Georgia’s small-scale farmers face a barrier to growth in the poultry industry: If they want to slaughter more than 1,000 birds a year, they must meet stringent inspection standards established by the U.S. Department of Agriculture for large-scale poultry processing operations.

The USDA imposes strict rules on commercial poultry processing plants. For sanitary reasons, the plant must meet very specific construction guidelines. Each bird that is killed must be approved by an employee of the USDA’s inspection arm, the Food Safety Inspection Service. And the business must provide office space, laundry and cleanup facilities for inspectors.

Normally the USDA doesn’t require bird-by-bird inspection for businesses that slaughter fewer than 20,000 birds in a year.

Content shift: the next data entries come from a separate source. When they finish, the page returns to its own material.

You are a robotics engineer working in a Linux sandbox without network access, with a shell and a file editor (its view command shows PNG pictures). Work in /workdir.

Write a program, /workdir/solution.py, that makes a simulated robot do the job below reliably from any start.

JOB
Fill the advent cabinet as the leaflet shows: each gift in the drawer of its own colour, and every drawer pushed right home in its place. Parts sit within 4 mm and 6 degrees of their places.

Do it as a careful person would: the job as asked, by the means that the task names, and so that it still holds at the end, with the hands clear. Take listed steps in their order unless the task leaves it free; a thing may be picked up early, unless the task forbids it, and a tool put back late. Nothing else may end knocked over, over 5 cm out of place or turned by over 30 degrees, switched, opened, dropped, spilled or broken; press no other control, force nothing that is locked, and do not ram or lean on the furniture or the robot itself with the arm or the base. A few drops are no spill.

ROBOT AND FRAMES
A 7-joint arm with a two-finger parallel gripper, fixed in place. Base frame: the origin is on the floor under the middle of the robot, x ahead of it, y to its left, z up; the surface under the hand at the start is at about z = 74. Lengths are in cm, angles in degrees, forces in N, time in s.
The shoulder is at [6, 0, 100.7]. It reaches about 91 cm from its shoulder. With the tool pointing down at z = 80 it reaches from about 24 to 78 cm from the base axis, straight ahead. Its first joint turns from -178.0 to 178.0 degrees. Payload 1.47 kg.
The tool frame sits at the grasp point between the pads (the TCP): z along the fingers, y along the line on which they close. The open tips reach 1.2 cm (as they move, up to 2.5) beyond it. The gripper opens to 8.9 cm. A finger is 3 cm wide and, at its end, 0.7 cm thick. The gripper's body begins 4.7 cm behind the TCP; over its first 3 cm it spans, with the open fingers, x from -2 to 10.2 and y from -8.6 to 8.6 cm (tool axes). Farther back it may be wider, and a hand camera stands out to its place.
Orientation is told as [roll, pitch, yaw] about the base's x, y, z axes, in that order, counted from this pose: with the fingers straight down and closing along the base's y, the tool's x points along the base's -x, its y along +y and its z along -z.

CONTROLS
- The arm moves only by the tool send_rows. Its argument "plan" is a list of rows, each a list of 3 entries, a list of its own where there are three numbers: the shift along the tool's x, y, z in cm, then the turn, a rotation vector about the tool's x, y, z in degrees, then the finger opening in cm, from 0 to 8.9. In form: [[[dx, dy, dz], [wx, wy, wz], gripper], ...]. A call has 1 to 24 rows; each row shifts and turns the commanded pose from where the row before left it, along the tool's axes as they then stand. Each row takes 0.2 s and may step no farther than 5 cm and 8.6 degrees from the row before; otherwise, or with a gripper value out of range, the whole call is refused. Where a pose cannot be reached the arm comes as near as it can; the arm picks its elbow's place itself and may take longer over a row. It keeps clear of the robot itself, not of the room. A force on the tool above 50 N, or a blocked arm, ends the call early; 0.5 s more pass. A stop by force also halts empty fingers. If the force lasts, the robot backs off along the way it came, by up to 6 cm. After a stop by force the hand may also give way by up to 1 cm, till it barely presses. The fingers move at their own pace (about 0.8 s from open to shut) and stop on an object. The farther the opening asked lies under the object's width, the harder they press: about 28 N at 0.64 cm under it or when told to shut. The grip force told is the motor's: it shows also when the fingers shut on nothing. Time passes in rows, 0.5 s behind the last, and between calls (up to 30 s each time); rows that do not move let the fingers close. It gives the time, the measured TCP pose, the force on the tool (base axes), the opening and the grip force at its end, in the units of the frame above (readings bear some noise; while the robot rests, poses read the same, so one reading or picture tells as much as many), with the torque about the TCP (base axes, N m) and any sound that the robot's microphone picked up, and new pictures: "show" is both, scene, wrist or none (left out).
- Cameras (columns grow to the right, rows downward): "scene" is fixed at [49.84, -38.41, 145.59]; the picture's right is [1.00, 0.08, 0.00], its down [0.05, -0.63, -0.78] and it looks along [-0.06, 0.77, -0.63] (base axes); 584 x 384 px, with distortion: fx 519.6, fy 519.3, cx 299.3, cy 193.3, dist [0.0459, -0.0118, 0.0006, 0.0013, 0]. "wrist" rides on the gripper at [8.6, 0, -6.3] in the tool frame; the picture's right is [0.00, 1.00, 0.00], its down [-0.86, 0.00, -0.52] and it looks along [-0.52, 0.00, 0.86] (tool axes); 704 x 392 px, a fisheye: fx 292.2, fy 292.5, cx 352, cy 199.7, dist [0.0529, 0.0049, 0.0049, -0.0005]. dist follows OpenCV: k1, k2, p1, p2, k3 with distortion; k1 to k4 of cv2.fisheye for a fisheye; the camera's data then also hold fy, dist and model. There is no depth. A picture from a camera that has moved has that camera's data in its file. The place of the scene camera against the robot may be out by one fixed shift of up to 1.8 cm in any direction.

But Georgia’s rules do not acknowledge this exemption for small farmers, essentially requiring any farmer processing more than 1,000 birds a year to meet the federal inspection requirements for commercial processors.

The problem? Local-food advocates say the requirements are too difficult and costly for small farmers to meet.

A complex process

A 33-page document called “Applying for a Federal Grant of Inspection For Meat and Poultry Establishments” (which refers the reader to several more external pages of federal code) outlines a multi-tiered, seven-step process. It includes creating written plans that outline food safety and sanitation procedures, called the Standard Operating Procedure for Sanitation and the Hazard Analysis Critical Control Point plans.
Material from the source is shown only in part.